Ability to convert light to electrical signals efficiently holds potential for high-speed computing.
Graphene is already revered for its remarkable strength and electrical conductivity — properties that have sent researchers scrambling to use it in applications from tennis rackets to flexible electronics.
Now the one-atom-thick lattice of carbon has added another string to its bow. Three research groups have independently shown that graphene can efficiently convert infrared light into electrical signals, as part of devices known as photodetectors. As fast and accurate translators of optical data, graphene photodetectors could speed up computers and significantly cut their power consumption. The devices, each with a slightly different architecture, are reported in Nature Photonics1–3.
This performance already rivals that of existing photodetectors. “We’re seeing graphene getting to a point where it can compete with today’s technologies,” says Dirk Englund, a physicist at the Massachusetts Institute of Technology in Cambridge who developed one of the graphene photodetectors1. “That’s an important new step.”
Optical fibres already use light to carry data over long distances.

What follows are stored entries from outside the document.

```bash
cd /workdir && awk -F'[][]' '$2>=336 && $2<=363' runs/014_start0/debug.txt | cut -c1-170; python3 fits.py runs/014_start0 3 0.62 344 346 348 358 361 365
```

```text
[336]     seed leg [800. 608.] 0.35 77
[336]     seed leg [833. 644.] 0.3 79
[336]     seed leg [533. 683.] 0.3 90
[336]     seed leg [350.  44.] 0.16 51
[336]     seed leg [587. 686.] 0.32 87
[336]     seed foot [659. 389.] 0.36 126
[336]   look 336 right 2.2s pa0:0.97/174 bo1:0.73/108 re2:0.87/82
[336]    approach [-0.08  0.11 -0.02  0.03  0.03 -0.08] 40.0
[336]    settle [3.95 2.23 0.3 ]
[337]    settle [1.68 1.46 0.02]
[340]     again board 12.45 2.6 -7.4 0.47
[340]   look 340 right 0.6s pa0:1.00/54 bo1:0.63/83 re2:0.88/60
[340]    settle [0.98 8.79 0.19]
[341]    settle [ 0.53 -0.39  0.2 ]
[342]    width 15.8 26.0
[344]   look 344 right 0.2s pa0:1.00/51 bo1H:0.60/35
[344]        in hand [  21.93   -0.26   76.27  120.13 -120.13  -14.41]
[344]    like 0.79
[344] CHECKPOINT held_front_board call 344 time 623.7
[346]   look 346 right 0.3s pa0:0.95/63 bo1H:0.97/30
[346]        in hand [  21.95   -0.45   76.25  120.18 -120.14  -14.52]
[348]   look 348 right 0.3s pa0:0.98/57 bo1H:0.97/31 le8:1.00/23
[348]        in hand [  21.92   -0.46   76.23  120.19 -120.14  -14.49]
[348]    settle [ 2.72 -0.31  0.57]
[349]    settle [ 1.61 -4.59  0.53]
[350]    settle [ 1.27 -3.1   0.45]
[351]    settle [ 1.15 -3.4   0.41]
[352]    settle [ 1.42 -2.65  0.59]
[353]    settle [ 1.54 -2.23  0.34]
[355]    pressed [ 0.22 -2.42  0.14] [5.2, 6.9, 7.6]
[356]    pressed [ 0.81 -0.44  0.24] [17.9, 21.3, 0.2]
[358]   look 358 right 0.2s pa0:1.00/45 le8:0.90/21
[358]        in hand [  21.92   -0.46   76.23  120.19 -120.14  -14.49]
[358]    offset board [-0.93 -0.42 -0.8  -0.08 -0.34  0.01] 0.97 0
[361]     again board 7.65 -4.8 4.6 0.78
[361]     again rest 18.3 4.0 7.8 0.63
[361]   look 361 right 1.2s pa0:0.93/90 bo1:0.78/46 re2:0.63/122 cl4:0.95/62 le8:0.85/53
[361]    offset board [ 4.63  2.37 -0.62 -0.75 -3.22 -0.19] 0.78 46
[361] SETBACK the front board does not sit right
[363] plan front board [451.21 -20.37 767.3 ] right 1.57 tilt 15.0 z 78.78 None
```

Inside a computer, however, electrons must still lumber through copper tracks to ferry data bits within a chip and also from chip to chip. Not only are conventional electronic circuits slower than fibre optics, but they also waste a lot of energy in overcoming the resistance of the copper.
To integrate chips with optical fibres, electrical engineers need minuscule light sensors that can convert multiple wavelengths of light back into pulses of electricity. But conventional photodetectors, which use the semiconductor germanium, convert a limited range of wavelengths.
Closing the gap
That is where graphene triumphs. Germanium can detect only photons that have enough energy to push electrons across an energy barrier called the band gap, enabling electrical charge to move freely though the semiconductor. But “graphene can detect any wavelength because it has no band gap”, says Thomas Mueller, a physicist at the Vienna University of Technology, who has also created a graphene photodetector2. Furthermore, graphene is cheaper than germanium, and easier to incorporate into a silicon chip.
But the first graphene photodetectors, made in 20094, were extremely inefficient, because the material let most of the light through. The three groups overcame this problem by funnelling the light along a silicon waveguide that runs parallel to a graphene sheet (see image at top), and increases light interaction without reducing speed.
The latest devices generate 50–100 times more current than the earlier detectors from the same amount of light. Although that is still ten times less than germanium photodetectors, “the gap is closing very, very quickly”, says Englund.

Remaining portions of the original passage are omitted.